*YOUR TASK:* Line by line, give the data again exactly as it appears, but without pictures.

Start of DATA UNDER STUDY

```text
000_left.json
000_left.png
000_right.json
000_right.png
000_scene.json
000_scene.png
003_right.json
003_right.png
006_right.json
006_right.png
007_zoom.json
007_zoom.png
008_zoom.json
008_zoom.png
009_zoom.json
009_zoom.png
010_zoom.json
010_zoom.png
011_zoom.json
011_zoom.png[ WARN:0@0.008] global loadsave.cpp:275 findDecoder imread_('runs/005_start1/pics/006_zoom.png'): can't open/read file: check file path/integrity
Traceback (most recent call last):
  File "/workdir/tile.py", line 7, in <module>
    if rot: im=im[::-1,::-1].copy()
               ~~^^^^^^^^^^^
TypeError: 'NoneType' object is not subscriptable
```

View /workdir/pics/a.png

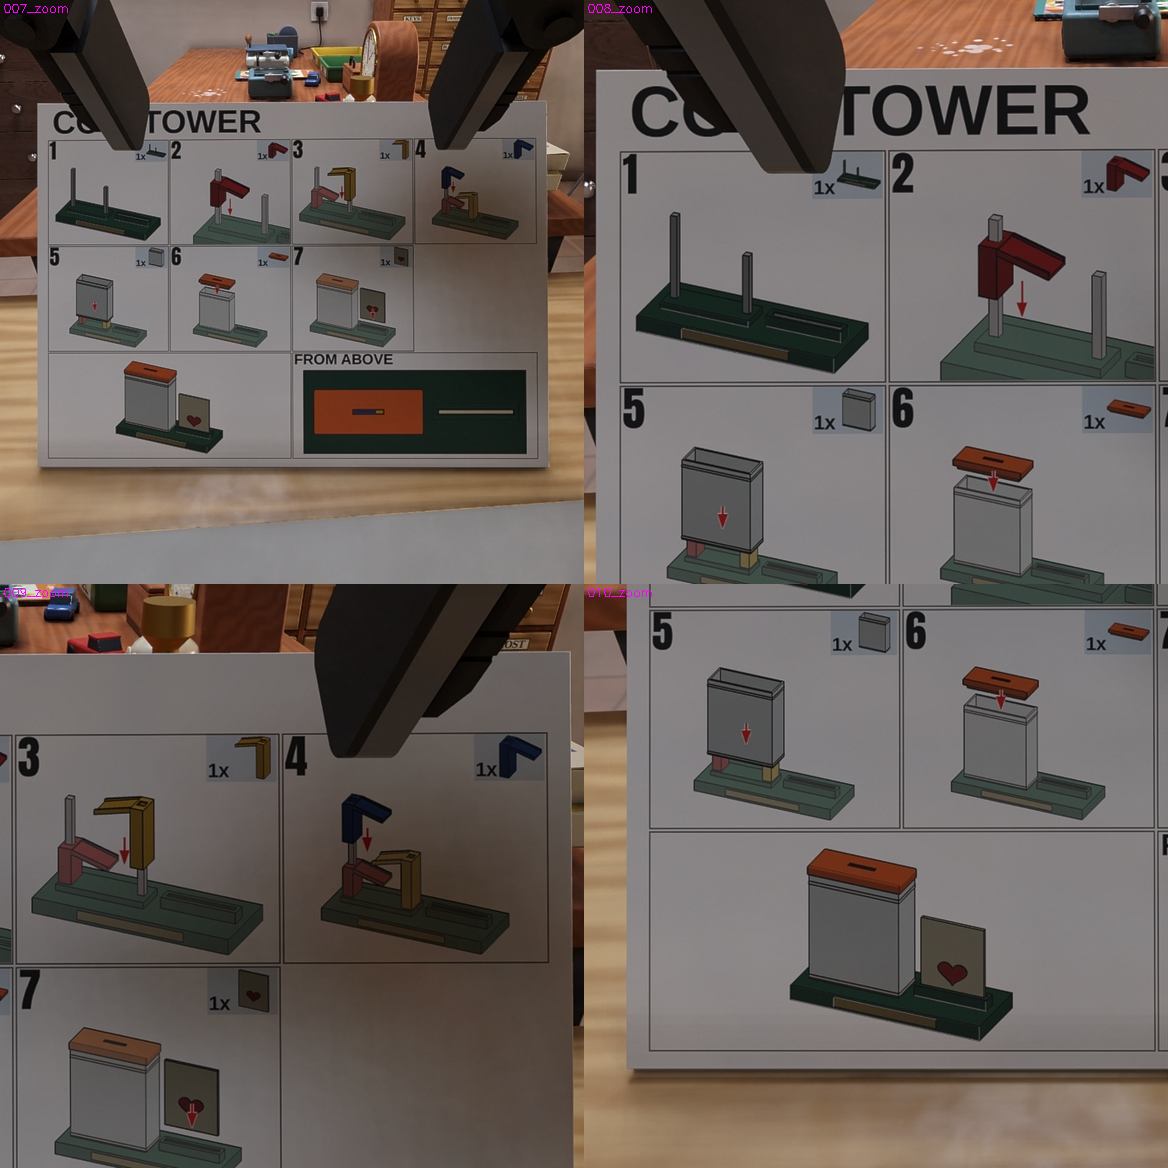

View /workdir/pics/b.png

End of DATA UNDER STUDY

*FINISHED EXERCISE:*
```text
000_left.json
000_left.png
000_right.json
000_right.png
000_scene.json
000_scene.png
003_right.json
003_right.png
006_right.json
006_right.png
007_zoom.json
007_zoom.png
008_zoom.json
008_zoom.png
009_zoom.json
009_zoom.png
010_zoom.json
010_zoom.png
011_zoom.json
011_zoom.png[ WARN:0@0.008] global loadsave.cpp:275 findDecoder imread_('runs/005_start1/pics/006_zoom.png'): can't open/read file: check file path/integrity
Traceback (most recent call last):
  File "/workdir/tile.py", line 7, in <module>
    if rot: im=im[::-1,::-1].copy()
               ~~^^^^^^^^^^^
TypeError: 'NoneType' object is not subscriptable
```

View /workdir/pics/a.png


View /workdir/pics/b.png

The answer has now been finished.